D’autres protesterons contre ce geste, somme toute symbolique, arguant qu’il ne saurait répondre à l’essentiel du problème auquel il revient à l’Etat de répondre, à travers une juste reconnaissance du métier de soignant. C’est précisément ce que le Gouvernement a annoncé lors du Ségur de la Santé, le 25 mai dernier. Ces mesures importantes et attendues comprennent une juste revalorisation des salaires du personnel soignant, une refondation de l’hôpital et un plan d’aide à l’investissement, en complément de la reprise des dettes du secteur hospitalier à hauteur de 13 milliards d’euros. Bien entendu, il sera également important de veiller à l’amélioration des conditions de travail et d’offrir aux soignants une meilleure évolutivité de leurs carrières au moyen de la formation continue. Si cette proposition de loi apparait pour certains en décalage par rapport aux besoins du personnel soignant, elle ne fait qu’accompagner, en réalité, les mesures que le Gouvernement s’est engagé à prendre.

Il est vrai que le dispositif proposé est d’une grande complexité pour les employeurs et restreint le nombre de donneurs aux salariés disposant de jours de congés à prendre. Nous saluons l’effort de réécriture de la Commission des affaires sociales. Tout en conservant le champ très large des bénéficiaires potentiels, la commission propose de remplacer le don de jours de congés par un don par le salarié d’une partie de sa rémunération correspondant à une ou plusieurs journées de travail. Outre une plus grande simplicité de gestion, ce nouveau dispositif sera ouvert à tous les salariés, qu’ils disposent ou non de jours de congés, et permettra à l’employeur ou à toute autre personne publique ou morale d’abonder le fonds. D’un point de vue technique, cette réécriture est satisfaisante.

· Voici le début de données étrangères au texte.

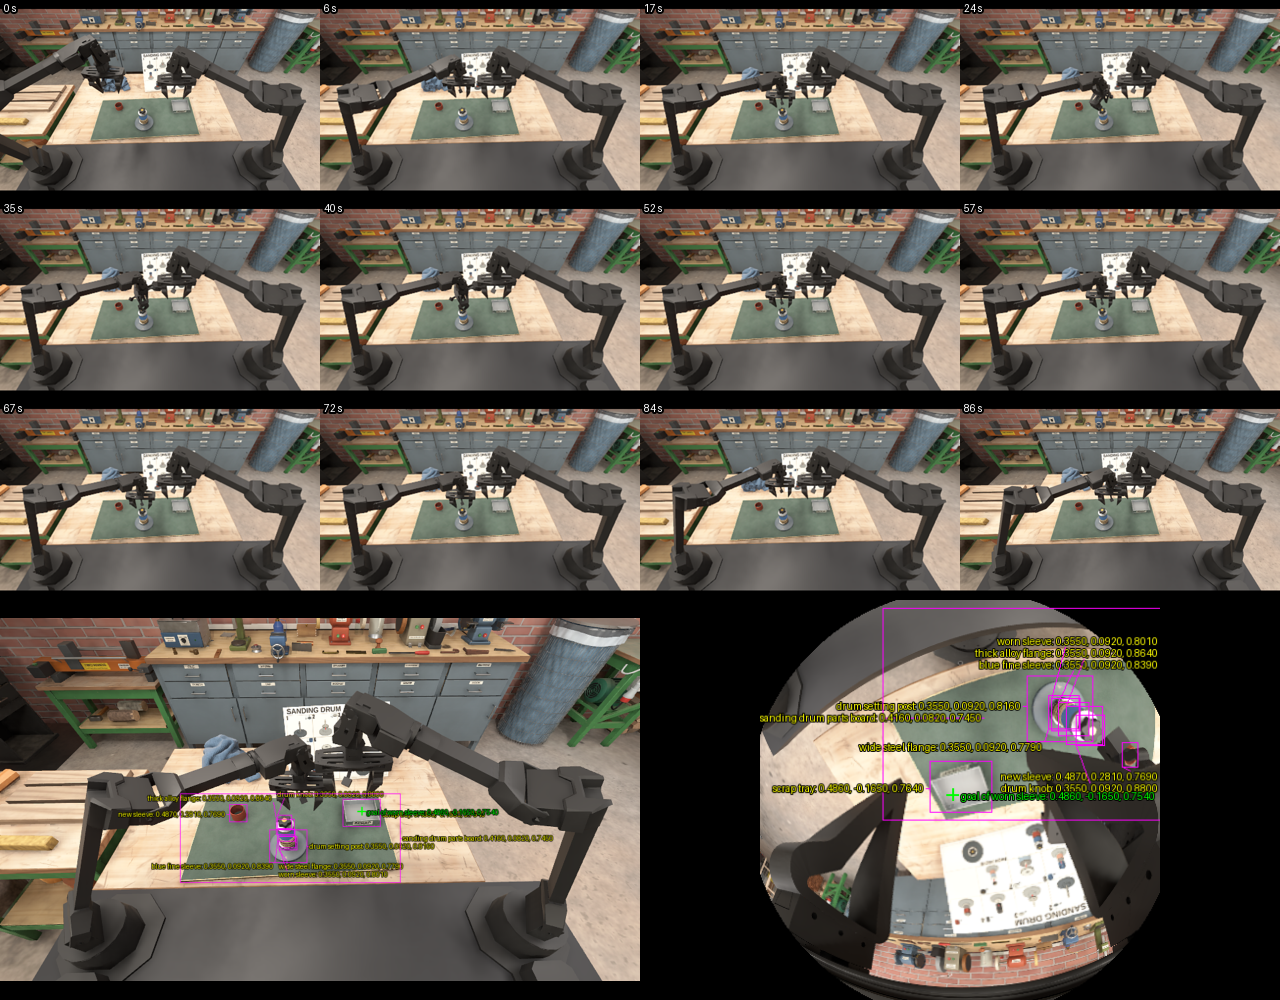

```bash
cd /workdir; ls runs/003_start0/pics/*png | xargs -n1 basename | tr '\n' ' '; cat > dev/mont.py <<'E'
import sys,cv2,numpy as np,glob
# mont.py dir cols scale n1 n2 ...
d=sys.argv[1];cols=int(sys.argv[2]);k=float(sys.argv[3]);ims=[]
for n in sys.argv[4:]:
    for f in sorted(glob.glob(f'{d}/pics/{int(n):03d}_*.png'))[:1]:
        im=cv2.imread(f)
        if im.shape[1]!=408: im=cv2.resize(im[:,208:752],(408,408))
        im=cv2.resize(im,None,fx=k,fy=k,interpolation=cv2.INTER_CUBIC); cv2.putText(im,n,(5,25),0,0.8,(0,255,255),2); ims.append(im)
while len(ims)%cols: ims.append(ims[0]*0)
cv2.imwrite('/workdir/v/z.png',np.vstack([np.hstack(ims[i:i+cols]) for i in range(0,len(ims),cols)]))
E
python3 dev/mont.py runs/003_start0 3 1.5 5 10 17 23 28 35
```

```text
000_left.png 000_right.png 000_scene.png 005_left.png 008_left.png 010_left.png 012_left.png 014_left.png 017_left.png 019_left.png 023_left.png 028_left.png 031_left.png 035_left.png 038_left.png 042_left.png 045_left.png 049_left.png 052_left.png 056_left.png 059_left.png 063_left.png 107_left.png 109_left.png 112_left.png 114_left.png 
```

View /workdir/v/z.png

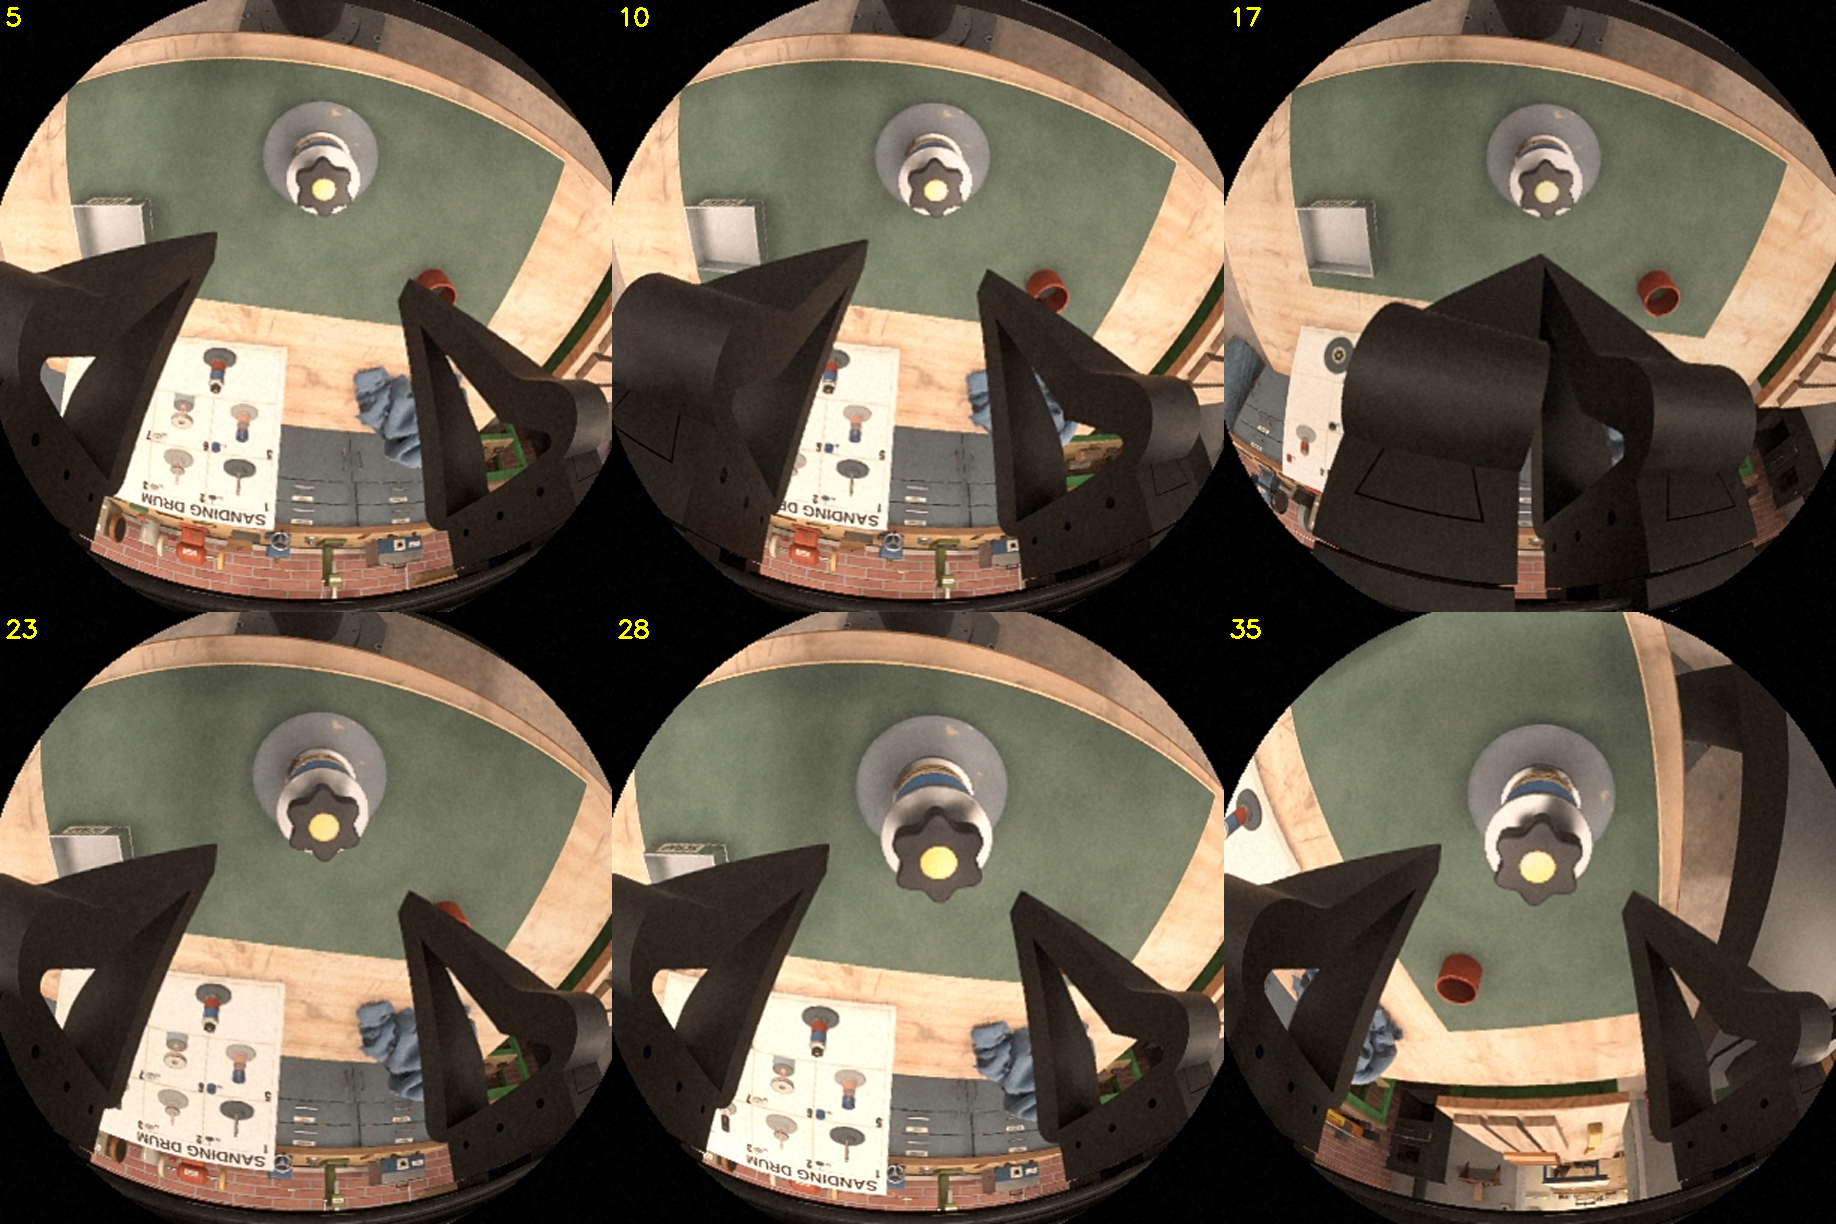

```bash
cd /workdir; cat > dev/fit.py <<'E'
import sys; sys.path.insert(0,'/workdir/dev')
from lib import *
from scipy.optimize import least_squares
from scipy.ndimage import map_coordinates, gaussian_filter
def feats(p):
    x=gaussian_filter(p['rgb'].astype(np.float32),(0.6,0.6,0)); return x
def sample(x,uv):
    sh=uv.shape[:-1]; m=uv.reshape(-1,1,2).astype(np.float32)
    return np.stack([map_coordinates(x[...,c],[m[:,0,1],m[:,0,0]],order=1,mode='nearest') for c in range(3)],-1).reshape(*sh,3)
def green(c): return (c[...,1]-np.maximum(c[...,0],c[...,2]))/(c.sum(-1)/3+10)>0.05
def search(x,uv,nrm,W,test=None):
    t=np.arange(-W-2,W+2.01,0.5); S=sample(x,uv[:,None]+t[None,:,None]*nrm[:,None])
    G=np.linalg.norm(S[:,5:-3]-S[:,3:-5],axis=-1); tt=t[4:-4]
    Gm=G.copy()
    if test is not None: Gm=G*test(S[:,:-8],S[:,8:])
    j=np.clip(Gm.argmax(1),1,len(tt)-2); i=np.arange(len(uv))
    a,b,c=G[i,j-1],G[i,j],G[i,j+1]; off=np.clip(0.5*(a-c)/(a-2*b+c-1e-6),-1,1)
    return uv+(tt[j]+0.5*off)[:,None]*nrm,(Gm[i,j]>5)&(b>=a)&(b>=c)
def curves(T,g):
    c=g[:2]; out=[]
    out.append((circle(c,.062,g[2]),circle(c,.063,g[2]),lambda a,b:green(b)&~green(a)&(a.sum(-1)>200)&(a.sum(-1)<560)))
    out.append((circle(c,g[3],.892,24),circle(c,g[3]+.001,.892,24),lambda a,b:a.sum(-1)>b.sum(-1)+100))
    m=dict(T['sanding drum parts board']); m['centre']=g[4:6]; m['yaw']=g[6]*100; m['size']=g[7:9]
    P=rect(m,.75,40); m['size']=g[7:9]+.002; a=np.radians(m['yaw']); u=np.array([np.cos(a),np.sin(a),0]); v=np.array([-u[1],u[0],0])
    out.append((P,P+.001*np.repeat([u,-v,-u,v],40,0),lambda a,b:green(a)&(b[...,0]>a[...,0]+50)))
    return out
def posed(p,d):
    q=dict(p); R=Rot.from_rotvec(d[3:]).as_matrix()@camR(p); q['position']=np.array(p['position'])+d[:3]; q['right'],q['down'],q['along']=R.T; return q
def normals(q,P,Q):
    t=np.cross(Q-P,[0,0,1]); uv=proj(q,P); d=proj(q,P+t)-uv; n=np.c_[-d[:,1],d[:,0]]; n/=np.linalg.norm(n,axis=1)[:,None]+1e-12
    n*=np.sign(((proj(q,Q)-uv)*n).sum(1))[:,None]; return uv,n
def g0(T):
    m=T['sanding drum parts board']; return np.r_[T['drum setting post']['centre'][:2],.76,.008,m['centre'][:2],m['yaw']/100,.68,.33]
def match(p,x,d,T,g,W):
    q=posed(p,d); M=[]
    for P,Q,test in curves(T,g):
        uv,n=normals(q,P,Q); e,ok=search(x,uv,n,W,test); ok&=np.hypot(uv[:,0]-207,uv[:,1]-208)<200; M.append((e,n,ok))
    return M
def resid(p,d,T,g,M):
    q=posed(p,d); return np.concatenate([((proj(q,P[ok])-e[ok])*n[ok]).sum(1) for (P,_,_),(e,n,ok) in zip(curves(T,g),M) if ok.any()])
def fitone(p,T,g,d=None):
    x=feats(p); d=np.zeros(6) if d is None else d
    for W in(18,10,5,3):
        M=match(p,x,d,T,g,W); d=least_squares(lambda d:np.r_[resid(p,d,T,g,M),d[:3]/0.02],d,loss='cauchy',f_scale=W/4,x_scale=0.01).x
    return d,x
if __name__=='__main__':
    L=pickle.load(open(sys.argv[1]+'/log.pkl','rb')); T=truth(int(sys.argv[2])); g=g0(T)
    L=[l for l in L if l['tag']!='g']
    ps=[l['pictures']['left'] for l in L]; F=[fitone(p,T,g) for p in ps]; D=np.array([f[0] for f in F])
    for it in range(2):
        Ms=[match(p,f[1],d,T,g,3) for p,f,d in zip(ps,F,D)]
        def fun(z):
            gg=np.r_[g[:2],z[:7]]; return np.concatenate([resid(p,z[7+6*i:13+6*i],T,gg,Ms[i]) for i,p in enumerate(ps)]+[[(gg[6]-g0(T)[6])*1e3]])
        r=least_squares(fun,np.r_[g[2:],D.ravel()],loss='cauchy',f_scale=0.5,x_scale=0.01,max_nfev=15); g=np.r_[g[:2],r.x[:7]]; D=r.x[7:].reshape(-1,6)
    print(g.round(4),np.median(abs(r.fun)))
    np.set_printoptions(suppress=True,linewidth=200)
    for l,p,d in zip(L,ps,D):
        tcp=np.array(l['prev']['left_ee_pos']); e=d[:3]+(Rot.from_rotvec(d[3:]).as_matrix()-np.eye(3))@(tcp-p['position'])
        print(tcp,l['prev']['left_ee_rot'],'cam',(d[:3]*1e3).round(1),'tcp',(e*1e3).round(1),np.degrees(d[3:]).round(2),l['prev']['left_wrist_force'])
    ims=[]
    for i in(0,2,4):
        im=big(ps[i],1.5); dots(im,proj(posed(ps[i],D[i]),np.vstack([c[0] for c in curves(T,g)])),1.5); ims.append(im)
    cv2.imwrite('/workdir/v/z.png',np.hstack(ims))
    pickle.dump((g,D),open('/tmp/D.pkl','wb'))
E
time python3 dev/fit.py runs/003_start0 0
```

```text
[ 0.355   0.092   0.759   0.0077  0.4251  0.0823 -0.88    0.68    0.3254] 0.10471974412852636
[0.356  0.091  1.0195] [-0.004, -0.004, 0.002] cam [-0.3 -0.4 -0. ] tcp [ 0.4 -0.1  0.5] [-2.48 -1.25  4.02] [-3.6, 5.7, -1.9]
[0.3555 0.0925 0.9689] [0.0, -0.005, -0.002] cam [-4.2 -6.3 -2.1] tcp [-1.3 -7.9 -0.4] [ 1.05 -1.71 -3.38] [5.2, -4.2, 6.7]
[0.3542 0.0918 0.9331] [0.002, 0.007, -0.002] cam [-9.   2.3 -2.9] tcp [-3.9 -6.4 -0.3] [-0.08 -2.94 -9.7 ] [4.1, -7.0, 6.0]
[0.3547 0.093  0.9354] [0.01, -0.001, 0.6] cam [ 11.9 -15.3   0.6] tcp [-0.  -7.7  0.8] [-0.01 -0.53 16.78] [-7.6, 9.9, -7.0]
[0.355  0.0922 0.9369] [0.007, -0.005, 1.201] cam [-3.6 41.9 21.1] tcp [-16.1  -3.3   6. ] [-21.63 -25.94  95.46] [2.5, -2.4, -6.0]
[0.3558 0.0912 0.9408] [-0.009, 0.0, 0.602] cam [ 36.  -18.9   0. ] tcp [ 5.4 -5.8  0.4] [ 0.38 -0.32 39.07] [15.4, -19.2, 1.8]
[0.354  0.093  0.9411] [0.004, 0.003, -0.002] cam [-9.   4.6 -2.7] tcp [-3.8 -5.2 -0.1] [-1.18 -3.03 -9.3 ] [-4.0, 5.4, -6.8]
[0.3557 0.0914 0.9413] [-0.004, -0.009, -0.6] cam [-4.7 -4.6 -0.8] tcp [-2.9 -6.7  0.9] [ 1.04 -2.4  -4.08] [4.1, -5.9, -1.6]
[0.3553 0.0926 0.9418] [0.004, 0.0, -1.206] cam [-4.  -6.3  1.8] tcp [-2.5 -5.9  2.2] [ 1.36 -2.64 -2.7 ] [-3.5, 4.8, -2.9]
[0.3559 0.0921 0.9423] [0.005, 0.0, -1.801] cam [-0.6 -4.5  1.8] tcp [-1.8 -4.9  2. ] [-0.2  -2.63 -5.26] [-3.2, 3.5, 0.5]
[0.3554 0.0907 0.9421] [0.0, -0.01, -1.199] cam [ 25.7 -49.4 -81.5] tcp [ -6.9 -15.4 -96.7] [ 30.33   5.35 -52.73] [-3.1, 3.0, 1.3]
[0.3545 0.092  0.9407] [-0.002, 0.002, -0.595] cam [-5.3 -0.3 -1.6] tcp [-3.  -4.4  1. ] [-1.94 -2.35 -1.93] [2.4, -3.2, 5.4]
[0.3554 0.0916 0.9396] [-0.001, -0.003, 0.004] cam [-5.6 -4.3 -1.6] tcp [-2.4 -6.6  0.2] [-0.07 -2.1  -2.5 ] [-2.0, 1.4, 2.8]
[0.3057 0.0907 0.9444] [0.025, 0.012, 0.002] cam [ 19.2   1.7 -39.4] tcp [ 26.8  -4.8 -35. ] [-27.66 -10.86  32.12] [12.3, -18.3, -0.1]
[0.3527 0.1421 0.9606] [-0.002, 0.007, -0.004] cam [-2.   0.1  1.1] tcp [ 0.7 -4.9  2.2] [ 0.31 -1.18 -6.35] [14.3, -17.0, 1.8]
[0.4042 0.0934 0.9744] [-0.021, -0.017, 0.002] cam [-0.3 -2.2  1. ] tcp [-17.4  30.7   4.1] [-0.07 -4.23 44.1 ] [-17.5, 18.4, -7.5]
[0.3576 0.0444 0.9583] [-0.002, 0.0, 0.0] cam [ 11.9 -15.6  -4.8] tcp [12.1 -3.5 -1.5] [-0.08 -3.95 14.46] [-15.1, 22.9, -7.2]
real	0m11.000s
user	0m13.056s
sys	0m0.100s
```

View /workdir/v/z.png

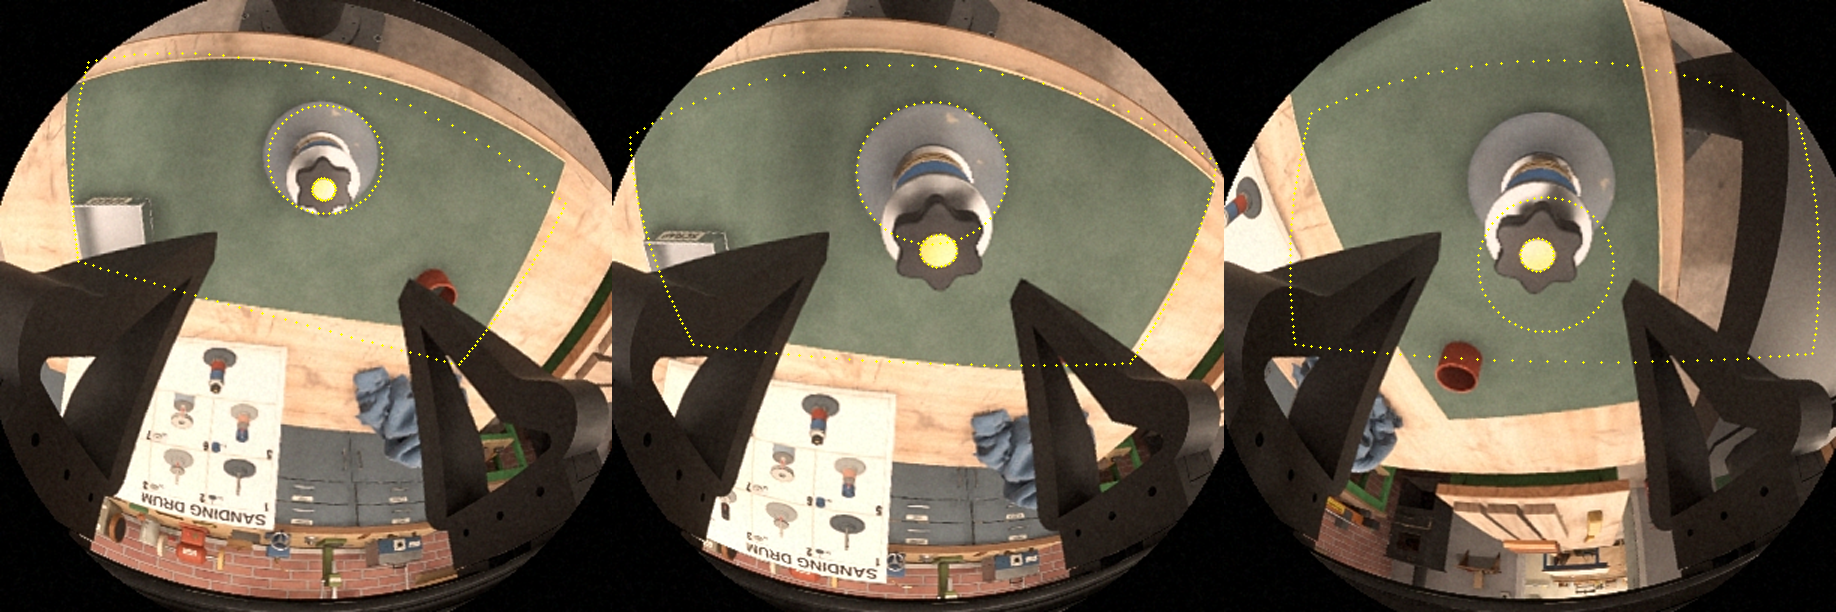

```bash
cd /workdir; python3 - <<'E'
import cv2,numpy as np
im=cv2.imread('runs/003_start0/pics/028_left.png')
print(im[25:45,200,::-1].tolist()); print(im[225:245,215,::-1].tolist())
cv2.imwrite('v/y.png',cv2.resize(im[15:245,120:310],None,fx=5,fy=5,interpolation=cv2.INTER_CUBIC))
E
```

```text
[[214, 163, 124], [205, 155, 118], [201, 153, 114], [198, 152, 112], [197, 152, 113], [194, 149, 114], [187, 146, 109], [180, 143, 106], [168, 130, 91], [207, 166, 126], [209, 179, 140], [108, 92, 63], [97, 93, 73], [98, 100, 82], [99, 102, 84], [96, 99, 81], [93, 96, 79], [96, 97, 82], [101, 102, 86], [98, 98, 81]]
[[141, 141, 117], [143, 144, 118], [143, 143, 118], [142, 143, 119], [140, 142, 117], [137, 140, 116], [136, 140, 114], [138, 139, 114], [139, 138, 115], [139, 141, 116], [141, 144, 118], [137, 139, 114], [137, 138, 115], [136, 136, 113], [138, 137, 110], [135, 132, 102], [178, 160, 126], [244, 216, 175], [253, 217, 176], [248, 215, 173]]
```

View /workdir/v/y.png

Les soignants eux-mêmes diront qu’ils ne sont pas les seuls à mériter un élan de générosité. Il est vrai que les travailleurs de l’ombre sont innombrables. Qu’il s’agisse du caissier de supermarché au livreur à vélo, du conducteur de bus aux éboueurs qui ont alimenté et nettoyé nos villes durant le confinement, chacun mériterait attention et reconnaissance.

En autorisant une forme d’engagement solidaire et circonstancié au salariat, il ne s’agit pas d’enlever à l’Etat son rôle d’armature des solidarités, pour reprendre l’expression d’Alain Supiot. Les salariés ont été durement touchés par la crise et toutes les entreprises ne seront pas en mesure de se remettre à flot. Cette nouvelle liberté n’enlèvera ni n’ajoutera rien aux conséquences de la crise sur le monde économique et ne propose certainement pas de lui laisser porter le poids des dommages et intérêts.

Alors, c’est certain, cette proposition n’apporte pas en elle-même la réponse attendue par les acteurs de la santé, elle n’est ni la panacée, ni un pansement. Nous le savons, les revendications des soignants, légitimes, sont bien plus profondes que le financement de leurs vacances, mais elle a le mérite de permettre à ceux qui le souhaitent d’ajouter une pierre à l’édifice.

Aussi, afin de manifester notre soutien au personnel soignant, notre groupe votera en faveur de cette proposition de loi.